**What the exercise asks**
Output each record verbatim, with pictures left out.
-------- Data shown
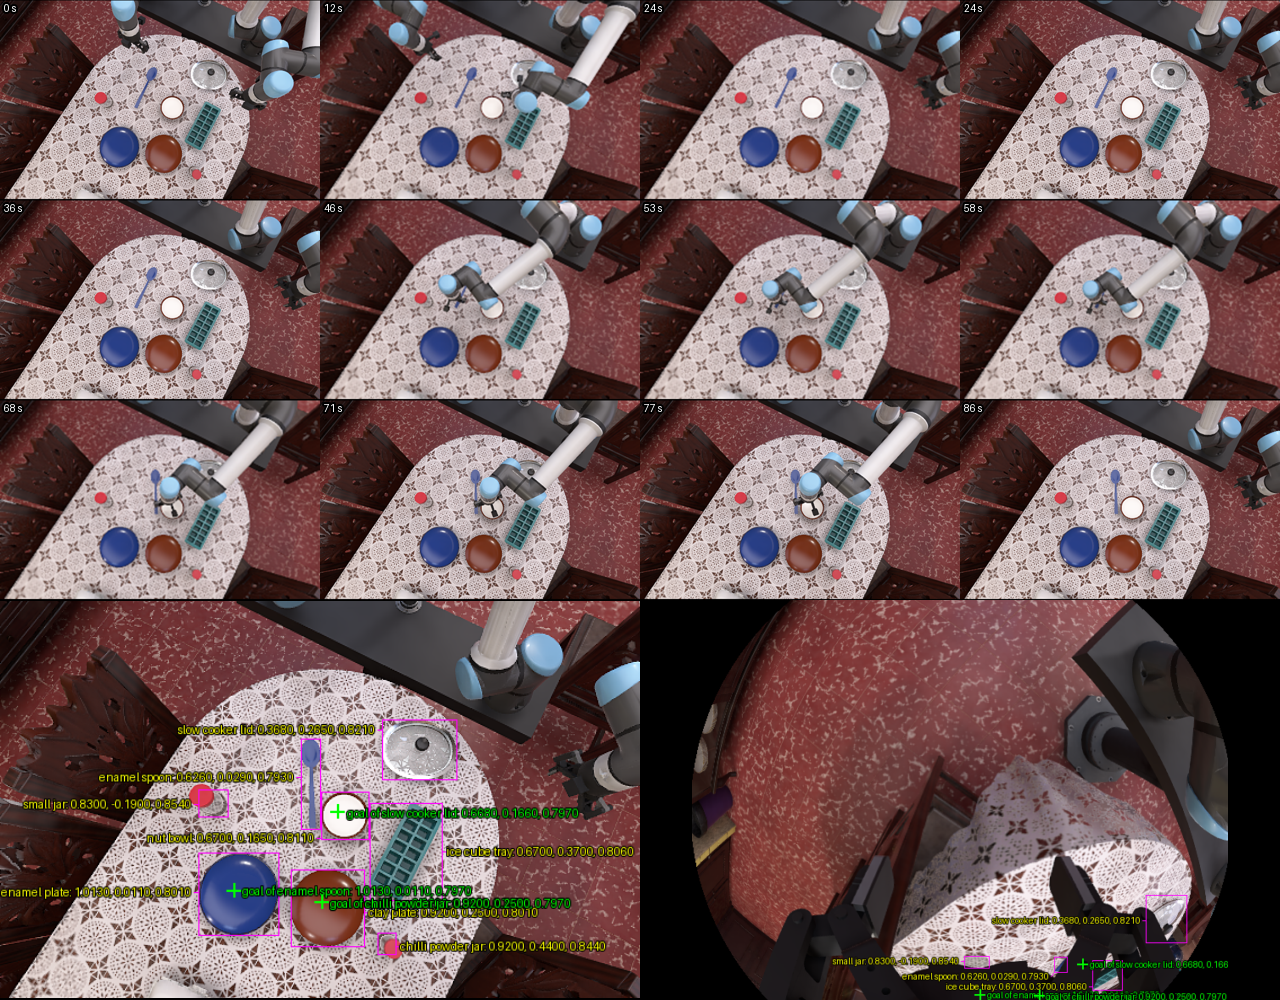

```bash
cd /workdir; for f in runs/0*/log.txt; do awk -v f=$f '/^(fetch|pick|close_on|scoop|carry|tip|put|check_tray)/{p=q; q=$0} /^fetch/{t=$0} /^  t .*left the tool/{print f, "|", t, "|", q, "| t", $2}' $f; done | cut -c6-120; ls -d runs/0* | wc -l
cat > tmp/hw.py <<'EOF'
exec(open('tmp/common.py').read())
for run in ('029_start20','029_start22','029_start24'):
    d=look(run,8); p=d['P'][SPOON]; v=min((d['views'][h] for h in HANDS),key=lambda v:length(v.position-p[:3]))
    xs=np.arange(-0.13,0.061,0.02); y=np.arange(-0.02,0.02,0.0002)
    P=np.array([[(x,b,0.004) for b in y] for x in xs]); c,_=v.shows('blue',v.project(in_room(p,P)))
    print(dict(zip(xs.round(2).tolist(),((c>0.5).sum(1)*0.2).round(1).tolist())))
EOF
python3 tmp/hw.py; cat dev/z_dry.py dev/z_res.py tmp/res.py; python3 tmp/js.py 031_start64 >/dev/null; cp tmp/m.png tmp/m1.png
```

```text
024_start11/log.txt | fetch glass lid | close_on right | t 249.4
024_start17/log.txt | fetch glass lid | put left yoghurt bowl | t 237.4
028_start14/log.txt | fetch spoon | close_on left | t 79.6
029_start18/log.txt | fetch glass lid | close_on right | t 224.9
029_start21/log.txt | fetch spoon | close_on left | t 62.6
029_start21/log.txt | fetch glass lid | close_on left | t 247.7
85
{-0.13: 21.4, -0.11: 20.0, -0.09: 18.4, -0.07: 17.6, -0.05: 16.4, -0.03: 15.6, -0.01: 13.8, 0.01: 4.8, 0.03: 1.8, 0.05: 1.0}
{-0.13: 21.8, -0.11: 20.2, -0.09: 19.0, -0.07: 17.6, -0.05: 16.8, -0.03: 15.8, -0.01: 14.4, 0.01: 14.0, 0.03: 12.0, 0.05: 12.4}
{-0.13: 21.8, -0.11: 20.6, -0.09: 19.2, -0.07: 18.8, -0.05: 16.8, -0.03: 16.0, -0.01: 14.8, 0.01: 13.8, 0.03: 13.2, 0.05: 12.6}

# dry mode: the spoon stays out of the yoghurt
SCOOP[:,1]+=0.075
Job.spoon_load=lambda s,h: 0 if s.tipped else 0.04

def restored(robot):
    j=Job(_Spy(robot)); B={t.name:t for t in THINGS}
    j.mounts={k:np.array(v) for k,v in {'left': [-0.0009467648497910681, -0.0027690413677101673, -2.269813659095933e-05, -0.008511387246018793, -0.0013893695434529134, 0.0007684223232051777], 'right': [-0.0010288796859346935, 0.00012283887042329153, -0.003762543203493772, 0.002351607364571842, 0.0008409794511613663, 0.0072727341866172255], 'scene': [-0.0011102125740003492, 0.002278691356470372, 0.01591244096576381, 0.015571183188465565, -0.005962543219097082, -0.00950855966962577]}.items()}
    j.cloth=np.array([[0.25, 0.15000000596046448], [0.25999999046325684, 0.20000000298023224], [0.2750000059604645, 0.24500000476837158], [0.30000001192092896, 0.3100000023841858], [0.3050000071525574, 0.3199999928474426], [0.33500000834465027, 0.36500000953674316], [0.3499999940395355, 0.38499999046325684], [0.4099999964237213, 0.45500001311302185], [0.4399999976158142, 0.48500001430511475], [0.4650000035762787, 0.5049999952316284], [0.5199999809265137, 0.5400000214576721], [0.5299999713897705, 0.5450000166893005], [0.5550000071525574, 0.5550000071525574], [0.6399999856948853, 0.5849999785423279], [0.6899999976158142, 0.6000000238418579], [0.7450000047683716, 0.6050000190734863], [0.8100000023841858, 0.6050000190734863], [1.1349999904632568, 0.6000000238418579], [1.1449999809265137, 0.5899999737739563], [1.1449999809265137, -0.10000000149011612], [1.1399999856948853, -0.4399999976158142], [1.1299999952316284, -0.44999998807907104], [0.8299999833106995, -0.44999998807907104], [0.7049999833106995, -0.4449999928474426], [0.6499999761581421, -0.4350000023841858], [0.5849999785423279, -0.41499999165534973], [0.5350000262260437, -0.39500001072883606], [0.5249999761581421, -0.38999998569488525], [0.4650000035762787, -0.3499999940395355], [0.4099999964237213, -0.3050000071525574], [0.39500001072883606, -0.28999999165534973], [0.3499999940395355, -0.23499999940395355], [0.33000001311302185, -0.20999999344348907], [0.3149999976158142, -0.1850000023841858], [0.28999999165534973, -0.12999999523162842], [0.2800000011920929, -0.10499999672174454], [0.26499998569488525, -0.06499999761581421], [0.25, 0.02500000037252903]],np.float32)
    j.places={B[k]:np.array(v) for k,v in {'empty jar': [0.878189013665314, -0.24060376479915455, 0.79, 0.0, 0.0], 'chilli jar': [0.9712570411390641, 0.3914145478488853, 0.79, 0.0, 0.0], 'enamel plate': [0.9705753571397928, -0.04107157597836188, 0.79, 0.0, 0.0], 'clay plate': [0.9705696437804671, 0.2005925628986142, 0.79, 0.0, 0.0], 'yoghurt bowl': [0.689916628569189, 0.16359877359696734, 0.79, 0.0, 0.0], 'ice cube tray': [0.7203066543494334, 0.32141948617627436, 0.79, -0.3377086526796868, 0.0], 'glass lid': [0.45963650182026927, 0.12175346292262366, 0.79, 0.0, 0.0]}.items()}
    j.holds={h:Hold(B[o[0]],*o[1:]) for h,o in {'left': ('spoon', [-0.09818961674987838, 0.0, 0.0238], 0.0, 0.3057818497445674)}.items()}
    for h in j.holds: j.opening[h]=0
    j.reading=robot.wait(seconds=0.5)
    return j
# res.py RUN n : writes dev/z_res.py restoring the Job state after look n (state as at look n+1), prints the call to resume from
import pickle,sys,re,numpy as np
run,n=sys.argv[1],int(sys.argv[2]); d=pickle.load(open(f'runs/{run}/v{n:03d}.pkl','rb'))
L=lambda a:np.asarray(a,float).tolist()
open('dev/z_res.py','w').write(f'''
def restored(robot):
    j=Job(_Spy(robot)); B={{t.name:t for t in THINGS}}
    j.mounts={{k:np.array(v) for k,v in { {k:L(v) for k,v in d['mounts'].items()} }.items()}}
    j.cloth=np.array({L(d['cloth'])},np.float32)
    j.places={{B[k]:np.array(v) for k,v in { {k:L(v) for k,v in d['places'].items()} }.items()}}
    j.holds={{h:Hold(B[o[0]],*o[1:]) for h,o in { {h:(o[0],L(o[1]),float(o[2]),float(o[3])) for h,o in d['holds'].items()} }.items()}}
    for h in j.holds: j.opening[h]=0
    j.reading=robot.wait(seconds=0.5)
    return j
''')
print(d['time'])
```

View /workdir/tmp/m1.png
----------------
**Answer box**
```bash
cd /workdir; for f in runs/0*/log.txt; do awk -v f=$f '/^(fetch|pick|close_on|scoop|carry|tip|put|check_tray)/{p=q; q=$0} /^fetch/{t=$0} /^  t .*left the tool/{print f, "|", t, "|", q, "| t", $2}' $f; done | cut -c6-120; ls -d runs/0* | wc -l
cat > tmp/hw.py <<'EOF'
exec(open('tmp/common.py').read())
for run in ('029_start20','029_start22','029_start24'):
    d=look(run,8); p=d['P'][SPOON]; v=min((d['views'][h] for h in HANDS),key=lambda v:length(v.position-p[:3]))
    xs=np.arange(-0.13,0.061,0.02); y=np.arange(-0.02,0.02,0.0002)
    P=np.array([[(x,b,0.004) for b in y] for x in xs]); c,_=v.shows('blue',v.project(in_room(p,P)))
    print(dict(zip(xs.round(2).tolist(),((c>0.5).sum(1)*0.2).round(1).tolist())))
EOF
python3 tmp/hw.py; cat dev/z_dry.py dev/z_res.py tmp/res.py; python3 tmp/js.py 031_start64 >/dev/null; cp tmp/m.png tmp/m1.png
```

```text
024_start11/log.txt | fetch glass lid | close_on right | t 249.4
024_start17/log.txt | fetch glass lid | put left yoghurt bowl | t 237.4
028_start14/log.txt | fetch spoon | close_on left | t 79.6
029_start18/log.txt | fetch glass lid | close_on right | t 224.9
029_start21/log.txt | fetch spoon | close_on left | t 62.6
029_start21/log.txt | fetch glass lid | close_on left | t 247.7
85
{-0.13: 21.4, -0.11: 20.0, -0.09: 18.4, -0.07: 17.6, -0.05: 16.4, -0.03: 15.6, -0.01: 13.8, 0.01: 4.8, 0.03: 1.8, 0.05: 1.0}
{-0.13: 21.8, -0.11: 20.2, -0.09: 19.0, -0.07: 17.6, -0.05: 16.8, -0.03: 15.8, -0.01: 14.4, 0.01: 14.0, 0.03: 12.0, 0.05: 12.4}
{-0.13: 21.8, -0.11: 20.6, -0.09: 19.2, -0.07: 18.8, -0.05: 16.8, -0.03: 16.0, -0.01: 14.8, 0.01: 13.8, 0.03: 13.2, 0.05: 12.6}

# dry mode: the spoon stays out of the yoghurt
SCOOP[:,1]+=0.075
Job.spoon_load=lambda s,h: 0 if s.tipped else 0.04

def restored(robot):
    j=Job(_Spy(robot)); B={t.name:t for t in THINGS}
    j.mounts={k:np.array(v) for k,v in {'left': [-0.0009467648497910681, -0.0027690413677101673, -2.269813659095933e-05, -0.008511387246018793, -0.0013893695434529134, 0.0007684223232051777], 'right': [-0.0010288796859346935, 0.00012283887042329153, -0.003762543203493772, 0.002351607364571842, 0.0008409794511613663, 0.0072727341866172255], 'scene': [-0.0011102125740003492, 0.002278691356470372, 0.01591244096576381, 0.015571183188465565, -0.005962543219097082, -0.00950855966962577]}.items()}
    j.cloth=np.array([[0.25, 0.15000000596046448], [0.25999999046325684, 0.20000000298023224], [0.2750000059604645, 0.24500000476837158], [0.30000001192092896, 0.3100000023841858], [0.3050000071525574, 0.3199999928474426], [0.33500000834465027, 0.36500000953674316], [0.3499999940395355, 0.38499999046325684], [0.4099999964237213, 0.45500001311302185], [0.4399999976158142, 0.48500001430511475], [0.4650000035762787, 0.5049999952316284], [0.5199999809265137, 0.5400000214576721], [0.5299999713897705, 0.5450000166893005], [0.5550000071525574, 0.5550000071525574], [0.6399999856948853, 0.5849999785423279], [0.6899999976158142, 0.6000000238418579], [0.7450000047683716, 0.6050000190734863], [0.8100000023841858, 0.6050000190734863], [1.1349999904632568, 0.6000000238418579], [1.1449999809265137, 0.5899999737739563], [1.1449999809265137, -0.10000000149011612], [1.1399999856948853, -0.4399999976158142], [1.1299999952316284, -0.44999998807907104], [0.8299999833106995, -0.44999998807907104], [0.7049999833106995, -0.4449999928474426], [0.6499999761581421, -0.4350000023841858], [0.5849999785423279, -0.41499999165534973], [0.5350000262260437, -0.39500001072883606], [0.5249999761581421, -0.38999998569488525], [0.4650000035762787, -0.3499999940395355], [0.4099999964237213, -0.3050000071525574], [0.39500001072883606, -0.28999999165534973], [0.3499999940395355, -0.23499999940395355], [0.33000001311302185, -0.20999999344348907], [0.3149999976158142, -0.1850000023841858], [0.28999999165534973, -0.12999999523162842], [0.2800000011920929, -0.10499999672174454], [0.26499998569488525, -0.06499999761581421], [0.25, 0.02500000037252903]],np.float32)
    j.places={B[k]:np.array(v) for k,v in {'empty jar': [0.878189013665314, -0.24060376479915455, 0.79, 0.0, 0.0], 'chilli jar': [0.9712570411390641, 0.3914145478488853, 0.79, 0.0, 0.0], 'enamel plate': [0.9705753571397928, -0.04107157597836188, 0.79, 0.0, 0.0], 'clay plate': [0.9705696437804671, 0.2005925628986142, 0.79, 0.0, 0.0], 'yoghurt bowl': [0.689916628569189, 0.16359877359696734, 0.79, 0.0, 0.0], 'ice cube tray': [0.7203066543494334, 0.32141948617627436, 0.79, -0.3377086526796868, 0.0], 'glass lid': [0.45963650182026927, 0.12175346292262366, 0.79, 0.0, 0.0]}.items()}
    j.holds={h:Hold(B[o[0]],*o[1:]) for h,o in {'left': ('spoon', [-0.09818961674987838, 0.0, 0.0238], 0.0, 0.3057818497445674)}.items()}
    for h in j.holds: j.opening[h]=0
    j.reading=robot.wait(seconds=0.5)
    return j
# res.py RUN n : writes dev/z_res.py restoring the Job state after look n (state as at look n+1), prints the call to resume from
import pickle,sys,re,numpy as np
run,n=sys.argv[1],int(sys.argv[2]); d=pickle.load(open(f'runs/{run}/v{n:03d}.pkl','rb'))
L=lambda a:np.asarray(a,float).tolist()
open('dev/z_res.py','w').write(f'''
def restored(robot):
    j=Job(_Spy(robot)); B={{t.name:t for t in THINGS}}
    j.mounts={{k:np.array(v) for k,v in { {k:L(v) for k,v in d['mounts'].items()} }.items()}}
    j.cloth=np.array({L(d['cloth'])},np.float32)
    j.places={{B[k]:np.array(v) for k,v in { {k:L(v) for k,v in d['places'].items()} }.items()}}
    j.holds={{h:Hold(B[o[0]],*o[1:]) for h,o in { {h:(o[0],L(o[1]),float(o[2]),float(o[3])) for h,o in d['holds'].items()} }.items()}}
    for h in j.holds: j.opening[h]=0
    j.reading=robot.wait(seconds=0.5)
    return j
''')
print(d['time'])
```

View /workdir/tmp/m1.png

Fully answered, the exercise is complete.